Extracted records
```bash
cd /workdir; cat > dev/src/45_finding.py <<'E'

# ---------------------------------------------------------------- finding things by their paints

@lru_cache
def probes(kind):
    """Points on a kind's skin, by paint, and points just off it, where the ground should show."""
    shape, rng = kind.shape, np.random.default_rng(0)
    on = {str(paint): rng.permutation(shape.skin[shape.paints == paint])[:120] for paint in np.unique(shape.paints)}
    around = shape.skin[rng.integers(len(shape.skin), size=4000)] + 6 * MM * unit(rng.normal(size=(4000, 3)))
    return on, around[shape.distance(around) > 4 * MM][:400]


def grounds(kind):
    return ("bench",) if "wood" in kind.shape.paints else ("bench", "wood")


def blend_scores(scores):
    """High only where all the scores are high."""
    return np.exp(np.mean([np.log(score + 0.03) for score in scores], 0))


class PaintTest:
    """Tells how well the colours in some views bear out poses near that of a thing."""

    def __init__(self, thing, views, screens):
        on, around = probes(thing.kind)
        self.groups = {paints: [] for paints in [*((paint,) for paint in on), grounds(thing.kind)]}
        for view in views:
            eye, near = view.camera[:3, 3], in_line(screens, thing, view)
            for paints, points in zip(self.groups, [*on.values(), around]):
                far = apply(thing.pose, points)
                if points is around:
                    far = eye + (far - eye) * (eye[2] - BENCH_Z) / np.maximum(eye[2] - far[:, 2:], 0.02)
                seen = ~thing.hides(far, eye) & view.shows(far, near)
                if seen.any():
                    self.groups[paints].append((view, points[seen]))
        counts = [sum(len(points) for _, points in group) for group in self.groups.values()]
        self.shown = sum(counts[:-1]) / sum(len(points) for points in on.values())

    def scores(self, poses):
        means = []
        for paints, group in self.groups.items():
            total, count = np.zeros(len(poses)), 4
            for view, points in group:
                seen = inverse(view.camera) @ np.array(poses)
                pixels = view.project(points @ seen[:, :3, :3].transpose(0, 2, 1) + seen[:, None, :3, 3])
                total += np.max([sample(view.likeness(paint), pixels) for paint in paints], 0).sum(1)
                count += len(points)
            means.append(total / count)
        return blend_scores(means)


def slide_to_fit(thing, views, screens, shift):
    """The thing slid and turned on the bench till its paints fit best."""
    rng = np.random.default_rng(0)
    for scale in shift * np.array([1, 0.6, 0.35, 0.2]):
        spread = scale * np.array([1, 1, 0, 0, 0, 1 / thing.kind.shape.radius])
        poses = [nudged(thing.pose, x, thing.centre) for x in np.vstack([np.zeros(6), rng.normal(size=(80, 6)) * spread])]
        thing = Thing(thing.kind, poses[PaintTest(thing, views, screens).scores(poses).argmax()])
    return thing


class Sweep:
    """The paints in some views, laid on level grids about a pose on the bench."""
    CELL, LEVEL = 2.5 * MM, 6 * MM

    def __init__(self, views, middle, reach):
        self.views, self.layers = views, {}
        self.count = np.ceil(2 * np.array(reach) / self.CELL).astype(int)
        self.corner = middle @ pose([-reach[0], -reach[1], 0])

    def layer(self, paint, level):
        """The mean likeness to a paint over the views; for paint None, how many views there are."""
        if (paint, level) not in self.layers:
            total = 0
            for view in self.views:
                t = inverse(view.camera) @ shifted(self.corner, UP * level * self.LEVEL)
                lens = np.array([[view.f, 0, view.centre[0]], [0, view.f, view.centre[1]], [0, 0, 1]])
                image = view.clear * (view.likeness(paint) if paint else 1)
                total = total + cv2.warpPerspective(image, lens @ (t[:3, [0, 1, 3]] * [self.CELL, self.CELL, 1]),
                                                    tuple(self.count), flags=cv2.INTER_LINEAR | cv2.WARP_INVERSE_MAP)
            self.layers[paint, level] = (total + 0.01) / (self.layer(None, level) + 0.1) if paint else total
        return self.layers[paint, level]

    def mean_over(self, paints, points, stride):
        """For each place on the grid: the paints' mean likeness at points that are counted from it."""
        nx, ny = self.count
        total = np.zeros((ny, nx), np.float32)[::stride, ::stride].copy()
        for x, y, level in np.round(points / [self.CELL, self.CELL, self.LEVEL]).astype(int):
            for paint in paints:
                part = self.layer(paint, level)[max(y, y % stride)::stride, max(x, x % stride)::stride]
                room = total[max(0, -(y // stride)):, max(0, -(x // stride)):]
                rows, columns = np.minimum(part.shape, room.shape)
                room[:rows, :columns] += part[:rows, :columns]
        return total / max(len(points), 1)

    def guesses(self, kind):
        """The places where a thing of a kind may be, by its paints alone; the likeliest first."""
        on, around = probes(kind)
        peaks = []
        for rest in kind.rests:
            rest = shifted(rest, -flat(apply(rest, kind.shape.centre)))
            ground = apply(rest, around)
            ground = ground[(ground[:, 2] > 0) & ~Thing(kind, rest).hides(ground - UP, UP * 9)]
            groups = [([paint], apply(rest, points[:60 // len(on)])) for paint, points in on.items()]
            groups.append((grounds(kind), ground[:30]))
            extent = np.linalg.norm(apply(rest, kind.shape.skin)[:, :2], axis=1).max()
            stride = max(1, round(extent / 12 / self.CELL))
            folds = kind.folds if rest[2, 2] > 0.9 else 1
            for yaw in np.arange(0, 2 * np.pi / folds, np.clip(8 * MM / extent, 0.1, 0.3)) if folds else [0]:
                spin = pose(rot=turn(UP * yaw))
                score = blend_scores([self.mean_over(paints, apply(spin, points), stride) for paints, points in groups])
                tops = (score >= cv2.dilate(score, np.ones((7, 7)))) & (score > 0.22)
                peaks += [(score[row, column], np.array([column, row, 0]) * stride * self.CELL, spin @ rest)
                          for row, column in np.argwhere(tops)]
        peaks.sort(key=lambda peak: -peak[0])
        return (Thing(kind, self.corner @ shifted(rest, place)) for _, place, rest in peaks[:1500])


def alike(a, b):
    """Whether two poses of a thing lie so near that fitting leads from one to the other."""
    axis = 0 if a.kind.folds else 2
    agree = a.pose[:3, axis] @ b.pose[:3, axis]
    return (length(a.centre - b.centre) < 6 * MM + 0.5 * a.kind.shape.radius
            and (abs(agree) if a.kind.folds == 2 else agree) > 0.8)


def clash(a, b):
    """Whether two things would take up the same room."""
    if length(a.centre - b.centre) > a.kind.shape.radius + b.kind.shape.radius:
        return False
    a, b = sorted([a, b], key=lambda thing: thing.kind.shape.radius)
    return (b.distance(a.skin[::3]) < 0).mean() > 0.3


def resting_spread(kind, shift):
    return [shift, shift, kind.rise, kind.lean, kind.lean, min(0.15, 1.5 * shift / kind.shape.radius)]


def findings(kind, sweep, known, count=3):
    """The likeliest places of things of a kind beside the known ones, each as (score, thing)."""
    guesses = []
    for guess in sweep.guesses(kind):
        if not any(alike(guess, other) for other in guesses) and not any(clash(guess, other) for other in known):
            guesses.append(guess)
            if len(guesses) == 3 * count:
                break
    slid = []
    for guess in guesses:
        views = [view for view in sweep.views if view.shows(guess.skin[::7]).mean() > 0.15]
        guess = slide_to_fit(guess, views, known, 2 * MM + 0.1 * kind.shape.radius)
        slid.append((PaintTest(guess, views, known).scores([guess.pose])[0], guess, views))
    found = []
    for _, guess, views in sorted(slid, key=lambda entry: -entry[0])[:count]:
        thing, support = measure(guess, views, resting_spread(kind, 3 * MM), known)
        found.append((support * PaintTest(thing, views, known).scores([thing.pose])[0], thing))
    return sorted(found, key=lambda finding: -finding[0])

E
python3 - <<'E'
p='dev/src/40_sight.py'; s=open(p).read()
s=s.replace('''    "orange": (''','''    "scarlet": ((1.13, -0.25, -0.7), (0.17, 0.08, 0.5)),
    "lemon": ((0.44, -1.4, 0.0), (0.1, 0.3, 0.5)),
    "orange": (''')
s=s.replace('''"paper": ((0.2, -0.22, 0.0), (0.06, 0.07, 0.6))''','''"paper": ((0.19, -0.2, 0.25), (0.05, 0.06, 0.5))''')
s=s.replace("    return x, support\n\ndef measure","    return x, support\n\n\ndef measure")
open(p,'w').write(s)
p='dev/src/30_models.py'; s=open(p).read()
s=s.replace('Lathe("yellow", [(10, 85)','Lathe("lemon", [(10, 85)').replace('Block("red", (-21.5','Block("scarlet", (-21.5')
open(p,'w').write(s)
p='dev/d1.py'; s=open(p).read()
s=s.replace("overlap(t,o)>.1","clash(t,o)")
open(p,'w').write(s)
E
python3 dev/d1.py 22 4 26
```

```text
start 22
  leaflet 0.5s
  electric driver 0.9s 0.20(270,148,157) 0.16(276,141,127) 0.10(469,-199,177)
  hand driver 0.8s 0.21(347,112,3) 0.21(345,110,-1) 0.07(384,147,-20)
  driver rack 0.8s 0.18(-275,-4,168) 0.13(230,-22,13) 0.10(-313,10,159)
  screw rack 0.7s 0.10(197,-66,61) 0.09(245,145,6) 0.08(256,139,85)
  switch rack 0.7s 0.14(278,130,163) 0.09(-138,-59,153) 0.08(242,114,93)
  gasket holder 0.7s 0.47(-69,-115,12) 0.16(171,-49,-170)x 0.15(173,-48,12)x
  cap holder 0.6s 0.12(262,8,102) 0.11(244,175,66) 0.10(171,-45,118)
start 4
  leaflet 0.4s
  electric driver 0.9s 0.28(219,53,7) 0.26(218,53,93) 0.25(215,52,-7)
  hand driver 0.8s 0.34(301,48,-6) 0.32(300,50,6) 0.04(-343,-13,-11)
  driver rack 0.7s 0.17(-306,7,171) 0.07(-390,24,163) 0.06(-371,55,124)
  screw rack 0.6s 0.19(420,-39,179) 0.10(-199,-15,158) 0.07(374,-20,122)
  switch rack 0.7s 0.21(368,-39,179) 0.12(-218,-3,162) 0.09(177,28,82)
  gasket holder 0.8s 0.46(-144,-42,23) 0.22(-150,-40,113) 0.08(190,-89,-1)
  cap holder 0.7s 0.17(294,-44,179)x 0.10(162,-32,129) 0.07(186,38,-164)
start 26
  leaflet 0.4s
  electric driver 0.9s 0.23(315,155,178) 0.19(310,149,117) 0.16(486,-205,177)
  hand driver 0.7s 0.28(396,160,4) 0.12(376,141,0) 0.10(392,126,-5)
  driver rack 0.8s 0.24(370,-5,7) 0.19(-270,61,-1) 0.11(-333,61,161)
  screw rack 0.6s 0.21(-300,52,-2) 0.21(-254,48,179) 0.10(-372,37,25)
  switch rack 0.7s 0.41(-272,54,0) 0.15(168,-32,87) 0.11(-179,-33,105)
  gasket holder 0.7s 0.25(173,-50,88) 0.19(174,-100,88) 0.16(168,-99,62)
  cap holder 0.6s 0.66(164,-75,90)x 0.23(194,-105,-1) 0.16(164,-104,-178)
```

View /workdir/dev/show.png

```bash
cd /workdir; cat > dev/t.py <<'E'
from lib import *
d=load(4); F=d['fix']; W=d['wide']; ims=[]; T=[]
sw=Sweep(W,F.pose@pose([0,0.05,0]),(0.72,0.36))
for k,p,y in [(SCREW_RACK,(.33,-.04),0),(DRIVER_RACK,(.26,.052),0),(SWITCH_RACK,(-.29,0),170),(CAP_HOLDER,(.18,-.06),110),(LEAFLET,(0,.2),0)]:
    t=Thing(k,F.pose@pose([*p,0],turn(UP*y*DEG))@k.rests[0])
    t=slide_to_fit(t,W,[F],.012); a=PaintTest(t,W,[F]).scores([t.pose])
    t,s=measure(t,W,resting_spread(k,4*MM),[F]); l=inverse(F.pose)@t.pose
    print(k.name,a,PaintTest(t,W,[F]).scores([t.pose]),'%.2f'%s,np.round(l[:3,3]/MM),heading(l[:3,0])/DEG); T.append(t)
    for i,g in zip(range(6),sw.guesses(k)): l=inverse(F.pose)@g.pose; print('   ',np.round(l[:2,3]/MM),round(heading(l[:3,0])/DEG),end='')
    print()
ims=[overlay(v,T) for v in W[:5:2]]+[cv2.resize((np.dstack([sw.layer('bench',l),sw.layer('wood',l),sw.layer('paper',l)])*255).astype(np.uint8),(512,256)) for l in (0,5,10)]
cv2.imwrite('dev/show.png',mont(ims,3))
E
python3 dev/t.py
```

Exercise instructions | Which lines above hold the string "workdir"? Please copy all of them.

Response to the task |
cd /workdir; cat > dev/src/45_finding.py <<'E'
View /workdir/dev/show.png
cd /workdir; cat > dev/t.py <<'E'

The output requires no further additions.